Do You Need Supplemental Health Insurance?


If all of a sudden you were an accident, would you be able to cover your lost income as well as all the co-pays and deductibles without straining your finances? There’s a good chance that even if your health insurance provides excellent coverage that an unforeseen medical emergency or stay in the hospital would hit your pocketbook hard. Supplemental health insurance is intended to help bridge the gaps that regular health insurance policies don’t cover. In addition, it can provide much needed cash to help replace any lost wages and pay for living expenses.

Supplemental health insurance works differently from standard health insurance. With standard health insurance, your policy pays your health provider or doctor for their services that they provide to you. You may have to pay a co-pay or deductible, and usually your health care provider takes care of the insurance paperwork. The benefits from your health insurance are paid directly to your doctor or other health care provider.

With supplemental health insurance, you are usually paid a fixed amount when you utilize health care services on a specific incident. As an example, if you were to fall and sprain your ankle your regular health insurance would pay the doctor bill, but you would need to pay your deductible or co-pay. The doctor’s office would bill your insurance company and bill you if there was an excess. If you had supplemental health insurance that pays $50 for a visit to the doctor, you would be able to file a claim and your supplemental insurance company would pay you $50. You could then use the $50 to pay towards your co-pay or deductible and any other expenses.
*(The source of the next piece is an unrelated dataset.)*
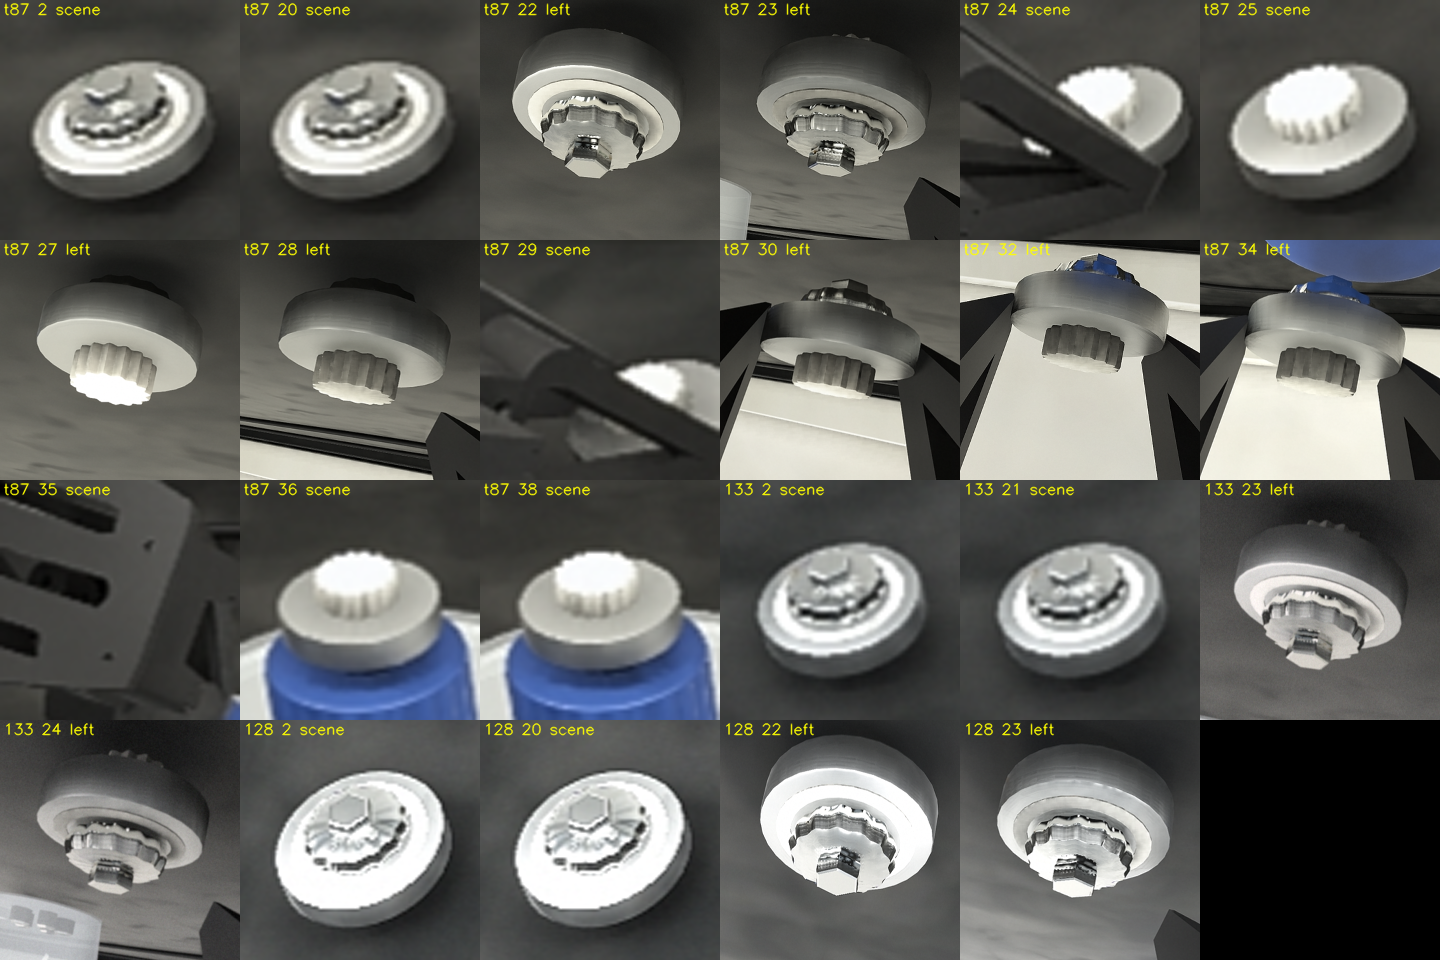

The benefits on a supplemental health insurance policy vary from policy to policy, with the differences usually having to do with the specific purpose of the policy. AFLAC, for example, is designed to help policy holders cover medical expenses that most health insurance policies do not cover by paying them in cash for doctor visits, hospital costs, or for being out of work due to an injury or illness. Other types of supplemental policies are intended to help pay for prescription costs or for paying out benefits for disabling accidents or catastrophic illnesses. Some policies are for hospitalization only and some for long-term care. There are quite a few supplemental policies designed for the purpose of paying for costs that are not covered by Medicare health insurance.

Not everyone needs supplemental health insurance. However it is a form of financial protection that can come in handy if you do not have savings or sufficient means to cover any unexpected medical costs that could crop up. Supplemental health insurance should be considered if you have small children, are self-employed, are on Medicare, or if you do not have the financial means that it would take to be able to handle large medical expenses or be away from work because of injury or illness.

The best policy for supplemental health insurance will depend on the individual and his or her circumstances and specific needs. For young families, as an example, supplemental insurance policies that pay for wellness care are very helpful. Hospital indemnity policies that pay cash benefits for parents who are unable to work due to illness or for being hospitalized would also benefit young families. For older adults, a long-term care or supplemental policy that pays a lump sum benefit for catastrophic illnesses could be very useful. A prescription benefit plan could help both families and older adults to help meet medical expenses that regular health insurance and Medicare don’t cover.